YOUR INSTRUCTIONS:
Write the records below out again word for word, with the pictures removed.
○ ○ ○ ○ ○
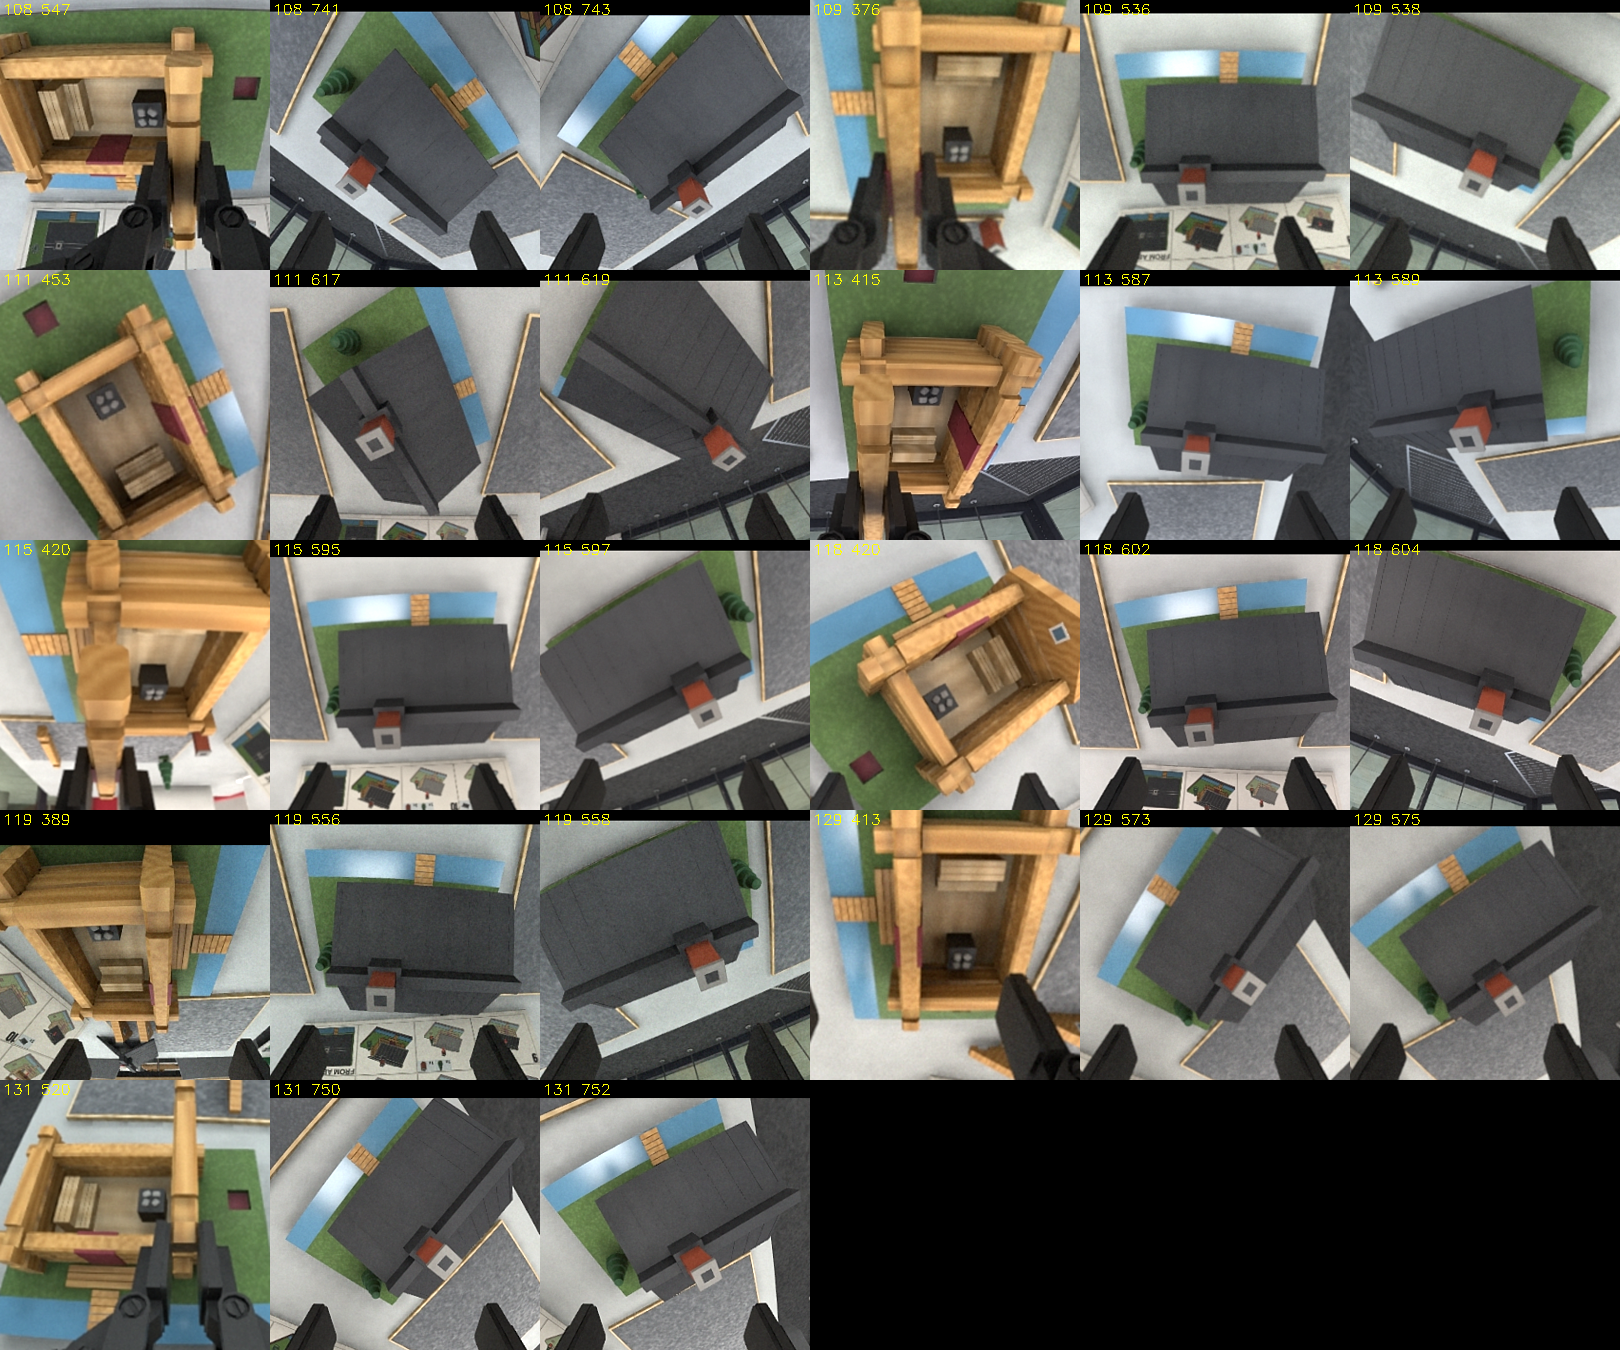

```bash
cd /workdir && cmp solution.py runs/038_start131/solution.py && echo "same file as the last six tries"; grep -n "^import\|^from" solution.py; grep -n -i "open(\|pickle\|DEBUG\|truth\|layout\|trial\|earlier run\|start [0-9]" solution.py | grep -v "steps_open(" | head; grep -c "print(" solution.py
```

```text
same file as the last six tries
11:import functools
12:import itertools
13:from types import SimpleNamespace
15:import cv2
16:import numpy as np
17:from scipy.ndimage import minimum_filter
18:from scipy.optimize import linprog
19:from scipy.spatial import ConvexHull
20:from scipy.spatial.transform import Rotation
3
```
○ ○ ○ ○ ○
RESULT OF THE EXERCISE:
```bash
cd /workdir && cmp solution.py runs/038_start131/solution.py && echo "same file as the last six tries"; grep -n "^import\|^from" solution.py; grep -n -i "open(\|pickle\|DEBUG\|truth\|layout\|trial\|earlier run\|start [0-9]" solution.py | grep -v "steps_open(" | head; grep -c "print(" solution.py
```

```text
same file as the last six tries
11:import functools
12:import itertools
13:from types import SimpleNamespace
15:import cv2
16:import numpy as np
17:from scipy.ndimage import minimum_filter
18:from scipy.optimize import linprog
19:from scipy.spatial import ConvexHull
20:from scipy.spatial.transform import Rotation
3
```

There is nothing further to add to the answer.